PETALING JAYA: PLUS Expressways Bhd received approval from its shareholders on a RM23bil takeover bid by major shareholders UEM Group and the Employees Provident Fund (EPF) despite a commotion followed by a walkout of minority shareholders.
A relatively big group of minority shareholders stormed out of an ongoing PLUS EGM yesterday claiming procedural irregularities, shouting their displeasure to those outside, which included members of the media.
The minority shareholders were shouting for a “boycott” of the “illegal” EGM while walking out from the hall.
PLUS' auxillary police were immediately seen at the doors of the hall following the walkout by shareholders in protest.
Senior independent non-executive director Tan Sri K. Ravindran, who chaired the EGM, denied there were procedural irregularities as claimed by minority shareholders.
“We did everything within the legal ambit of whatever we had to do,” he said.
The toll operator has called for the EGM to table a takeover proposal from UEM-EPF for RM23bil, or RM4.60 per share.
The EGM, which lasted about four hours, was attended by some 800 people. The meeting took a short break after the “ruckus” and resumed shortly to vote for the remaining resolution. Institutional shareholders were present either physically or by proxies.
Amran Ariffin, 36, who has 45,000 PLUS shares, said the chairman of the EGM had refused to record a minority vote by a show of hands despite the fact that the deal would very likely go through on majority shareholder support.

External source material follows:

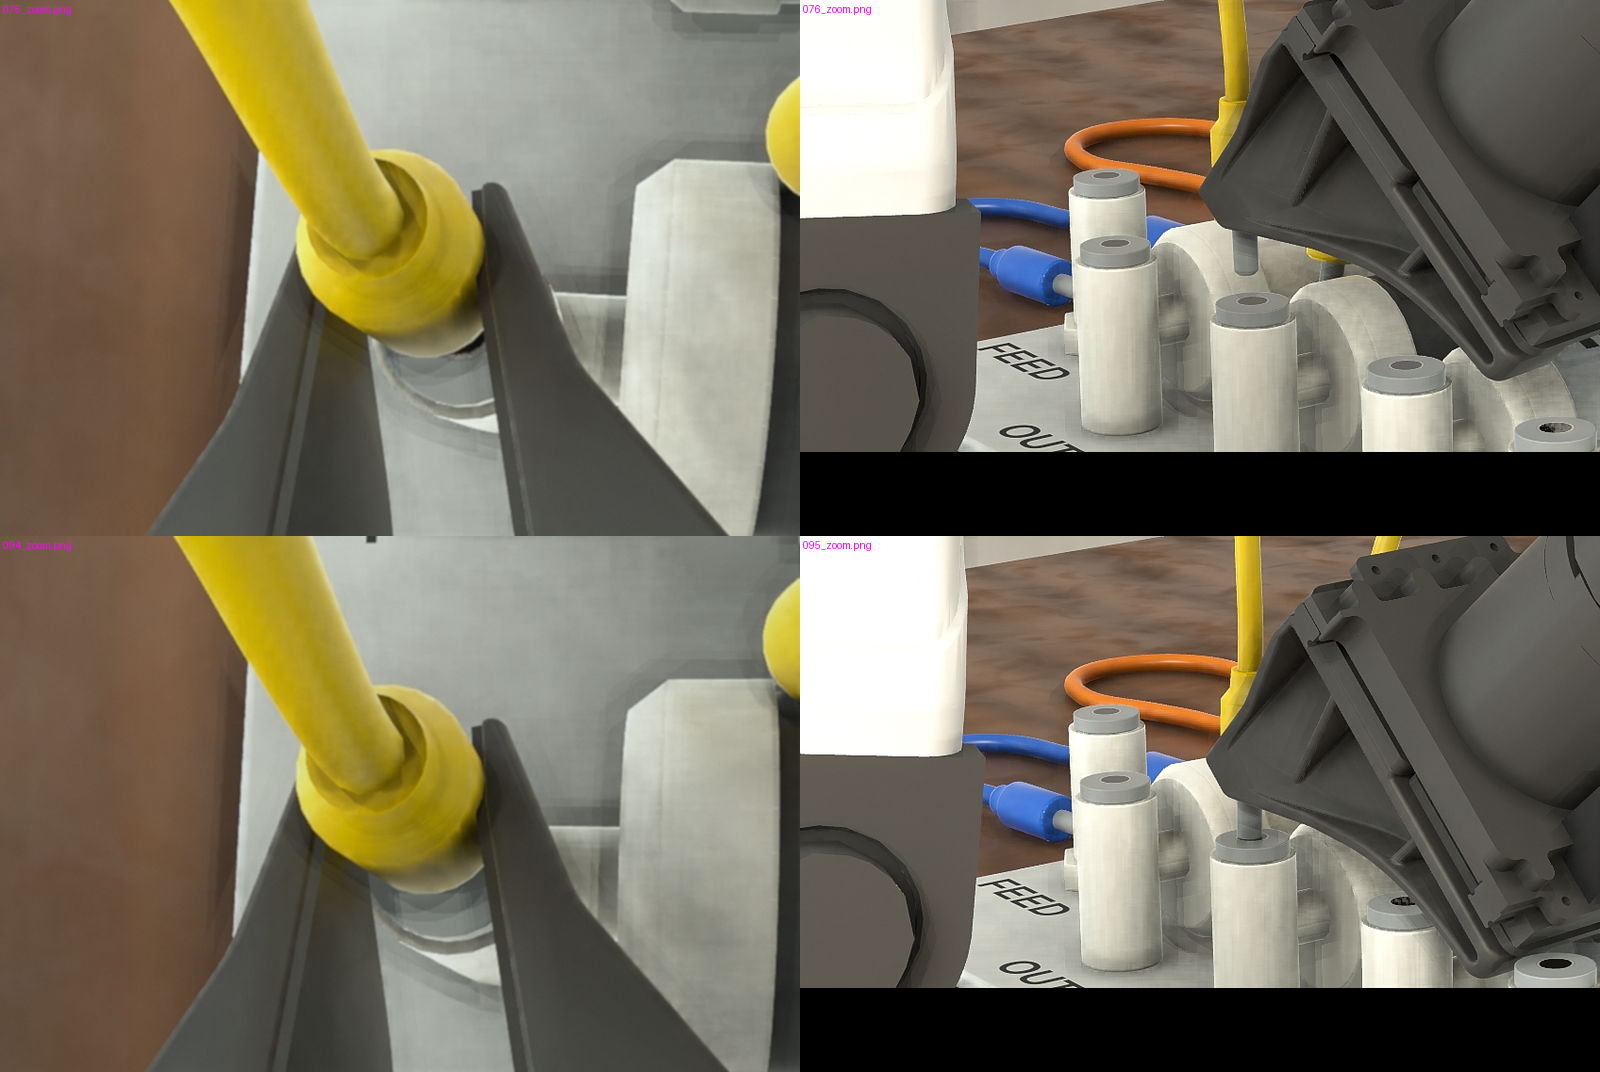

“They don't even want to play fair. That is the contention right now. Even if that (show of hands) won't affect the final outcome, they don't even want to follow the procedure. That is embarrassing,” he told reporters.
“We were denied a moral victory. The chairman said 96% of the proxy voters have already voted in favour of the proposal so we couldn't have changed anything.”
He said PLUS had been paying shareholders a consistent level of dividends, and likened the takeover deal to a “forced marriage”.
Amran said the chairman had called for a show of hands to vote on a proposed takeover by UEM-EPF, but a demand for a poll vote from the floor cut the counting process short, which means there is no official tally of dissenting votes.
Ravindran acknowledged that there was a show of hands but had not disrupted the meeting. “There were two shareholders who wanted to have a poll instead. I am duty bound to acknowledge the shareholders.”
“We have to give the proper rights to all the shareholders who own the floor,” he added.
Ravindran wanted to clarify that acceptance of the offer should not be seen as selling off the company.
“The company is not for sale but when somebody makes an offer, we can't independently just keep it aside and say we don't know anything about it,” he said.
He stressed that the offer had only been endorsed by independent directors as a credible offer after advice from independent advisors, including AmInvestment Bank Bhd and Goldman Sachs.
PLUS' major shareholders UEM, its parent Khazanah, and EPF (who are also the offerors in the deal) are abstaining from voting at the EGM.
Khazanah, UEM and EPF hold a combined 67.7% stake. EPF holds a 12.3% stake in PLUS while UEM Group, together with its parent Khazanah, holds 55.4%.
Based on shareholding spread, some 1.55 billion shares, or 31% stake, are eligible to vote on the takeover offer by UEM-EPF. However, only 1.06 billion or 21% of the total PLUS shares voted at the meeting. Of the 21%, 99% were for the deal.
“We are targeting for the payment to the entitled shareholders in early September and delisting (on Bursa Malaysia) by end-September,” PLUS chairman Tan Sri Mohd Sheriff Mohd Kassim said.
“We are quite confident that we have followed the correct procedures,” he said, when asked to comment after some disgruntled shareholders walked out of the EGM.
Minority Shareholder Watchdog Group (MSWG) CEO Rita Benoy Bushon said that during the EGM, the minority shareholders requested that the voting be carried out by show of hands and the board agreed to this request even though there was already a request for a poll vote by two shareholders.
The request for the poll vote was then withdrawn by the said shareholders. Subsequently, when the process of counting of votes by show of hands for the resolution on the proposed disposal was in progress, another two shareholders requested for voting by poll.
“The observation by MSWG was that the voting by hands was not in favour of the proposed disposal,” she said.
Rita said the chairman of the meeting acknowledged the request for a subsequent poll vote, resulting in the minority shareholders expressing their displeasure on the non-completion of the counting of votes by hands and staged a walk-out.
“The chairman explained that his acknowledgment for such a poll request was in accordance with the Memorandum and Articles of Association of the company.
“The resolution on the proposed disposal was carried by way of poll with 99% voting for the resolution,” she said.